Pour bousculer ces répartitions, plusieurs structures ont fait le choix d’inverser la logique spatiale habituelle. Romain illustre par exemple : « un jour par semaine, le terrain de foot a été investi avec des jeux de coopération et le vendredi était dédié à la danse ! Nous avons aussi installé au centre de la cour une valise à déguisement : tous les enfants, de tous les âges, ont pleinement profité de cette activité et en quasi autonomie, sans conflit. Nous avons aussi créé une zone calme, avec tapis de sport, casque anti-bruit, livres. Les garçons et les filles s’y sont mélangés ! En changeant les usages de l’espace, nous avons clairement observé une nouvelle mixité. »
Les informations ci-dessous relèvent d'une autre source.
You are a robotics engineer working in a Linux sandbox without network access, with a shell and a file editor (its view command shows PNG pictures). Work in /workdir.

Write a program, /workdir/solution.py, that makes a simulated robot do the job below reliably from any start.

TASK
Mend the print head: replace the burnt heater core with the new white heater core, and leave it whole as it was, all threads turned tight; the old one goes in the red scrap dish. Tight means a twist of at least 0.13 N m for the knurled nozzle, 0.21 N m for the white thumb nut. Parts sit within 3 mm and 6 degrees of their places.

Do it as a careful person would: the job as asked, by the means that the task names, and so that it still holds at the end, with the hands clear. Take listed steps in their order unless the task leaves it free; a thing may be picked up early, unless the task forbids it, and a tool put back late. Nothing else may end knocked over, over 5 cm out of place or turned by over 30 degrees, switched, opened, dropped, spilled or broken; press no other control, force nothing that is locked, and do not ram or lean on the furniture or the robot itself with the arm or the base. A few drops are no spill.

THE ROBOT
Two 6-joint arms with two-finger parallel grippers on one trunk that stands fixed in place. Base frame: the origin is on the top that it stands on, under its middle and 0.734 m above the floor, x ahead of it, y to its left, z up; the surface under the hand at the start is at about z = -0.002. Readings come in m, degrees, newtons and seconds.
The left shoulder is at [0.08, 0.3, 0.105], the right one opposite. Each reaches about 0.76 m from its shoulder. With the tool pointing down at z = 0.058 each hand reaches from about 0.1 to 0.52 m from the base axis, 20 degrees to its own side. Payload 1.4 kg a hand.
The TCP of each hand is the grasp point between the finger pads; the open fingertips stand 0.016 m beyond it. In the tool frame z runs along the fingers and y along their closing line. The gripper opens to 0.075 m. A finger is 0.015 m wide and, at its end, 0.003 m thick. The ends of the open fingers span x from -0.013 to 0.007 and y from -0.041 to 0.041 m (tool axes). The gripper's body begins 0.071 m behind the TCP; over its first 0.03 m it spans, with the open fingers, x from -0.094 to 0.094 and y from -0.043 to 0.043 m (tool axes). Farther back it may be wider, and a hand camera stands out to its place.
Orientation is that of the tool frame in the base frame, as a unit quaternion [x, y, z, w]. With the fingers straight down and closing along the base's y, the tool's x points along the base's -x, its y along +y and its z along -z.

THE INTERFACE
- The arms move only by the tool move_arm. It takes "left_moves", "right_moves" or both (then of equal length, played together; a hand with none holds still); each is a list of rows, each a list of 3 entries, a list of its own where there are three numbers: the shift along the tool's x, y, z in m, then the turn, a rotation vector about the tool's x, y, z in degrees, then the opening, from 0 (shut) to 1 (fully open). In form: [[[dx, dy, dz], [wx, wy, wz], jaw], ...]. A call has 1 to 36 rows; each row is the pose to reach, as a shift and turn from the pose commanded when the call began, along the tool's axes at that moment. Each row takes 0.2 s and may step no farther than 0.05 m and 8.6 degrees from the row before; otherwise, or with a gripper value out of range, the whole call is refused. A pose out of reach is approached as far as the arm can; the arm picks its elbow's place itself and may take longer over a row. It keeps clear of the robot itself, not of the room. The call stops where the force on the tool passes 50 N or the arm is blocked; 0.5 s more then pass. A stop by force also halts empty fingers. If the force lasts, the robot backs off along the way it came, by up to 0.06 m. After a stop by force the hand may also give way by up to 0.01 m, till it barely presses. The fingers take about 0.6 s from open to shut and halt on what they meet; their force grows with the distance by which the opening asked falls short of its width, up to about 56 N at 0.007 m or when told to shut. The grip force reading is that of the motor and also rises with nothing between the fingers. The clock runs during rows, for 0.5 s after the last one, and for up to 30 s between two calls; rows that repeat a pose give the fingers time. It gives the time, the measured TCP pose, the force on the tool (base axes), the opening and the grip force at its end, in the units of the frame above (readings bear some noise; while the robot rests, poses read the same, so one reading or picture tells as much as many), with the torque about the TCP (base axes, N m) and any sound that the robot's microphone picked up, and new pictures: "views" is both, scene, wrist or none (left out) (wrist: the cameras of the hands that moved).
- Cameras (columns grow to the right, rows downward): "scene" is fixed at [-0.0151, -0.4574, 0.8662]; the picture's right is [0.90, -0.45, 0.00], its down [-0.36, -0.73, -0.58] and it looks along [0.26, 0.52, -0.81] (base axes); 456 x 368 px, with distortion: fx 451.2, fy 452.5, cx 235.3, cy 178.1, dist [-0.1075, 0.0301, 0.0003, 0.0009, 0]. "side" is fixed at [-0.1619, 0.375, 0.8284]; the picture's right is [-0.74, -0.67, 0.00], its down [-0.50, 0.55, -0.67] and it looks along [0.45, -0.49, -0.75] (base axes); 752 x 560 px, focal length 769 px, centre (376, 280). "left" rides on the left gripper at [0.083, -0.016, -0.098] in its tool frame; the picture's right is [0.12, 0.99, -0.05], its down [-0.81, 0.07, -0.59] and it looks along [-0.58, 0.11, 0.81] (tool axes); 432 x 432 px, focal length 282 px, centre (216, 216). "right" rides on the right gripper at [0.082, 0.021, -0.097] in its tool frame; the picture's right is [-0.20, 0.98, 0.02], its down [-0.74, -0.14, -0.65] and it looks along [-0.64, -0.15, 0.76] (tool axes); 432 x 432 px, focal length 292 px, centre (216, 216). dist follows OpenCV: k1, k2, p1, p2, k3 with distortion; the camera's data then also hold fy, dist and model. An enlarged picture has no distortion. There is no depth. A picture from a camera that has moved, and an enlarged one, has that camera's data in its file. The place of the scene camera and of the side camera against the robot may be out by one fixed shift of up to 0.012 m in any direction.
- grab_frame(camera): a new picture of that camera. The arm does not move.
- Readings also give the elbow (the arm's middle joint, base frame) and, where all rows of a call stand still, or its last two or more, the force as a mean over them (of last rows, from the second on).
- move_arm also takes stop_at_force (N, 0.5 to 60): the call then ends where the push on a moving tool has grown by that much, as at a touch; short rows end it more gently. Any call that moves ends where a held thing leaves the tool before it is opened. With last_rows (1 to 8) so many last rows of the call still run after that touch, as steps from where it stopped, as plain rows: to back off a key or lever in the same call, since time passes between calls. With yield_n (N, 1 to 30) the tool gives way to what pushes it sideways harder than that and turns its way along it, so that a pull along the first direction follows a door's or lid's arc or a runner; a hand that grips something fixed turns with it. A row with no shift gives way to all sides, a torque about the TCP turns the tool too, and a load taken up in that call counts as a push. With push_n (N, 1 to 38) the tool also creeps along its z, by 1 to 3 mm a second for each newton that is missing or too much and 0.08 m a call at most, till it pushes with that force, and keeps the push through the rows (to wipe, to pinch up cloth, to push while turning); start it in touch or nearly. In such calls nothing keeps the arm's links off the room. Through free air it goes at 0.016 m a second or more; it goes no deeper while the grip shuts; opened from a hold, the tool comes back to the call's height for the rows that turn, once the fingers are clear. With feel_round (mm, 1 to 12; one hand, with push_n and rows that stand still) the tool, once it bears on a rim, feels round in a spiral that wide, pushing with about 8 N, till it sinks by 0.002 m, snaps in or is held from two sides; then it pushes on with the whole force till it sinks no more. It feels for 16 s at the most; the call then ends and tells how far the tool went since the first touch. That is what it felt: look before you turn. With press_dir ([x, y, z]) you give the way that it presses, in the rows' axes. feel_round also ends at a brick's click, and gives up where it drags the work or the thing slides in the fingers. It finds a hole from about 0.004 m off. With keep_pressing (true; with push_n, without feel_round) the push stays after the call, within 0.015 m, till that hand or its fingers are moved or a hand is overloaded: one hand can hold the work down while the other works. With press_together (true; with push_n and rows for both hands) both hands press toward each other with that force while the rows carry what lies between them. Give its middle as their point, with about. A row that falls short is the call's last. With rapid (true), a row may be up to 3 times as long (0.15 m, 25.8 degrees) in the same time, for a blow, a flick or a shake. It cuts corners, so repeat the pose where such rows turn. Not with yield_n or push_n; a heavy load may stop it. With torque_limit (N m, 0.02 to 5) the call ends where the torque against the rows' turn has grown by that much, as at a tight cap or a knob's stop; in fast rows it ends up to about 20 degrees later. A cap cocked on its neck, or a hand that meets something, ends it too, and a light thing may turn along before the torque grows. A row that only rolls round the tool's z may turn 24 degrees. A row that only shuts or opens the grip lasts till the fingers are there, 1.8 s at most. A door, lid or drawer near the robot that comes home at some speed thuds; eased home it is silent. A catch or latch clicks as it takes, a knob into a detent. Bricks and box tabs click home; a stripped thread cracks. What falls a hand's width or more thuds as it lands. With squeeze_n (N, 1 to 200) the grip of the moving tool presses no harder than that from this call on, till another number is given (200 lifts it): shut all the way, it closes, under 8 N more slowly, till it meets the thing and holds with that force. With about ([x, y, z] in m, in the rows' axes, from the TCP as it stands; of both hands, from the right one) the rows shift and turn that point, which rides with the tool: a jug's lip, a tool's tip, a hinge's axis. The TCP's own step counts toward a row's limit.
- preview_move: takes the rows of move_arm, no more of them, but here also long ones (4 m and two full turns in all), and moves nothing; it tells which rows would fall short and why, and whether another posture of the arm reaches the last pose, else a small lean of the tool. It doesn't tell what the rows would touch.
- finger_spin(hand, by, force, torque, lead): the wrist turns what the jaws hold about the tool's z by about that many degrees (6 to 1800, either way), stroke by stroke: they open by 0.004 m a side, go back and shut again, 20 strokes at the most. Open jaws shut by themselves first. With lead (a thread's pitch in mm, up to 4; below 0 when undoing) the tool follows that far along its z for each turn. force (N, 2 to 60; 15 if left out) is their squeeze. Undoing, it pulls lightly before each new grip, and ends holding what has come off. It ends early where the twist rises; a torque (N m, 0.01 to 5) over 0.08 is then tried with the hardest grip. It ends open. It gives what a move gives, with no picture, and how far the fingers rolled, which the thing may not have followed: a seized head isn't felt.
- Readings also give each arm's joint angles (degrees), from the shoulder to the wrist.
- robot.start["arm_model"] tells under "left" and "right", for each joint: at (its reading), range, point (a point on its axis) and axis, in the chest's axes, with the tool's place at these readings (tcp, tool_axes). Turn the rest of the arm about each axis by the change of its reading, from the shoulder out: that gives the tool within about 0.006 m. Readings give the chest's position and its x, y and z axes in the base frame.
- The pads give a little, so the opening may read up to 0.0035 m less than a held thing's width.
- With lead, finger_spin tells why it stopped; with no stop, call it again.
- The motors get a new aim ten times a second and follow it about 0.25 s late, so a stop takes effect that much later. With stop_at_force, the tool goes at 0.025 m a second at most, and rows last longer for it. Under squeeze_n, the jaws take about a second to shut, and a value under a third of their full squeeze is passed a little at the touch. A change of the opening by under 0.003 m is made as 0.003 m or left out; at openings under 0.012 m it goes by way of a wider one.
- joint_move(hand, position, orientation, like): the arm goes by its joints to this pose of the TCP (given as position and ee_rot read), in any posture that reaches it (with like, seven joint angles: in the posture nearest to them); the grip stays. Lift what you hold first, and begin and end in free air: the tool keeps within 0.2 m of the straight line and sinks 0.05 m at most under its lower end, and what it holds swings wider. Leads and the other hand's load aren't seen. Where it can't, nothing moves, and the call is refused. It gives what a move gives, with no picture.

Toujours à Jules Ferry, Romain a choisi de s’attaquer directement à la pratique reine du terrain : le football, dominé par les garçons les plus âgés. Après une période sans ballon consacrée à la découverte d’autres sports, l’équipe a réintroduit le foot sous une nouvelle forme, avec des équipes de quatre joueur·euses, pour limiter les contacts physiques, et une obligation de mixité, deux filles et deux garçons. « Le premier jour, il n’y avait que des garçons sur le terrain : on leur a dit que s’ils voulaient jouer, il fallait aller chercher des filles ! Pendant le débat que j’avais animé, les garçons avaient justement reconnu ne pas faire de passes aux filles parce qu’elles jouent moins bien, ce qui a pour conséquence qu’elles ne savent pas jouer ! Tout cela nous a permis de questionner les habitues genrées des enfants avec le foot », raconte le directeur.
Marion poursuit en expliquant qu’au périscolaire Jean Zay, l’animateur qui a une appétence pour le sport s’est prêté au jeu en proposant un atelier tricot, pour observer si les garçons s’y aventureraient : ce qui a fonctionné. Des spectacles ont aussi été organisés au cœur même du terrain de sport, détournant cet espace traditionnellement masculin.
Et après ? Poursuivre et essaimer la dynamique
Un retour d’expérience est prévu d’ici la fin de l’année ou en septembre, avant un événement de valorisation destiné aux parents et aux partenaires, à l’automne
« A présent, l’enjeu est de pérenniser cette dynamique afin d’essaimer ces enseignements et nouvelles pratiques aux autres CLAE gérés par LLA à Toulouse. Les équipes souhaitent continuer à interroger leurs pratiques au quotidien, en particulier sur la posture professionnelle, en faisant évoluer les règlements de vie pour qu’ils intègrent une dimension inclusive, en lien avec le travail mené par les référentes inclusion. De plus, nous allons articuler ce chantier avec celui de la participation des enfants, pour que chacun, quel que soit son genre ou son handicap, trouve sa juste place dans nos accueils », conclut la professionnelle.
L’objectif final reste bien de concevoir des accueils et projets d’animation ouverts à tous et à toutes, sans orientation ni biais genré, en commençant, comme le rappellent les équipes, par déconstruire les représentations des adultes.
Le projet Anim’action égalitaire s’inscrit ainsi pleinement dans la mission éducative que porte Léo Lagrange Animation : donner aux professionnel·les les clés pour faire de leurs structures des espaces réellement égalitaires, où filles et garçons grandissent avec les mêmes libertés de jeu, de parole et d’expression.